The company expects to invest between $20 million and $40 million in the tribe’s operations, depending on how evolving state rules drive the demand for expanding the cultivation operations.

“These are high-tech facilities,” Mr. Bergeron said. “From advanced HVAC, to water filtration and lighting. It’s pretty massive.”

Conor Green is contracting with a national company — which he declined to name — that has designs and operates large-scale commercial marijuana programs around the county to help avoid “all the mistakes an upstart operation makes … and can execute flawlessly from the beginning. That’s a major advantage.”

Revenues, Mr. Bergeron said, are expected to be in the $10 million to $15 million range from medicinal sales and many times that if recreational use is allowed.

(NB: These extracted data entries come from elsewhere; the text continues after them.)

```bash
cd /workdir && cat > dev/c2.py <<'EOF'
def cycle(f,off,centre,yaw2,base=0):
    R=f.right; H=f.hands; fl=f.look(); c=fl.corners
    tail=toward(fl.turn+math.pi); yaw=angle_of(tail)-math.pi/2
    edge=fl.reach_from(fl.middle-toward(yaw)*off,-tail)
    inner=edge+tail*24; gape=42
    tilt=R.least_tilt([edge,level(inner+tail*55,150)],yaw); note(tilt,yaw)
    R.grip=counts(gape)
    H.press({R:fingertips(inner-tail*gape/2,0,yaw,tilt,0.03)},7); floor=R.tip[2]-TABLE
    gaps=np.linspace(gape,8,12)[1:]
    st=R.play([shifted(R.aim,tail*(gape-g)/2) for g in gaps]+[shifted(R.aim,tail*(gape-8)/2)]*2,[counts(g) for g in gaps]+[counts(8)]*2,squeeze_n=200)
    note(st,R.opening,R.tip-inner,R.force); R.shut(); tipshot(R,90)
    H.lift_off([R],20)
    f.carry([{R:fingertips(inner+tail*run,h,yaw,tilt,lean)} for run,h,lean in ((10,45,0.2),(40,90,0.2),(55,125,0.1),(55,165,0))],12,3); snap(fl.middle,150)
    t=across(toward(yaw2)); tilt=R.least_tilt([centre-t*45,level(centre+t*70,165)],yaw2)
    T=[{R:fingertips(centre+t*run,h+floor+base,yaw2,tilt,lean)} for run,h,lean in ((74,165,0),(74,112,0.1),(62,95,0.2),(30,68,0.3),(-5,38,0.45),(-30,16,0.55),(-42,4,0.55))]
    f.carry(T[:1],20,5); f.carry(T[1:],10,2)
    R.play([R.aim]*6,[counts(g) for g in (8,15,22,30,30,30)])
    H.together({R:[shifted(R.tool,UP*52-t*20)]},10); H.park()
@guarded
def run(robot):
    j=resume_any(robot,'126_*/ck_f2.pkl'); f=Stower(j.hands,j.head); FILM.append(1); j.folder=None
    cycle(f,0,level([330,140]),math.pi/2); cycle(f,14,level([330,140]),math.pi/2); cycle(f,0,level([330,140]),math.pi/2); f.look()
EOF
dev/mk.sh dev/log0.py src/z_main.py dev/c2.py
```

“The potential for adult use in New York is $2.5 billion in retail sales,” the Chicago businessman said.

The tribe began pursuing setting up a medical marijuana dispensary in 2016, but the effort languished before being picked up again by the tribal leadership in 2018. After a groundbreaking ceremony over the winter and the clearing of the property, near the tribe’s cultural museum, the project had to be put on hold because of the coronavirus epidemic. But now, the tribal leaders are eager to get the project rolling full steam ahead, Mr. Polite said.

Mr. Polite said that even with the potentially grand scale of the marijuana operation, it still may not be the tribe’s brightest economic hope. The Shinnecock have not given up their tumultuous aspirations for someday also owning a casino. After the disastrous dissolution of the first casino push, the tribe last year approved a new casino development partnership with the Seminole Tribe of Florida, who own most of the Hard Rock restaurant, hotel and casino chain, and New Jersey developer Jack Morris on plans for a Shinnecock casino. Mr. Polite said the effort is still in the very early stages. The cannabis operations will grow in parallel with that effort, he said.

“This is just going to be one of many projects that the tribe is pursuing so that we are diversified and not putting all our eggs in one basket,” Mr. Polite said. “But outside of a casino, we expect this would be our biggest revenue generator and biggest job creator.”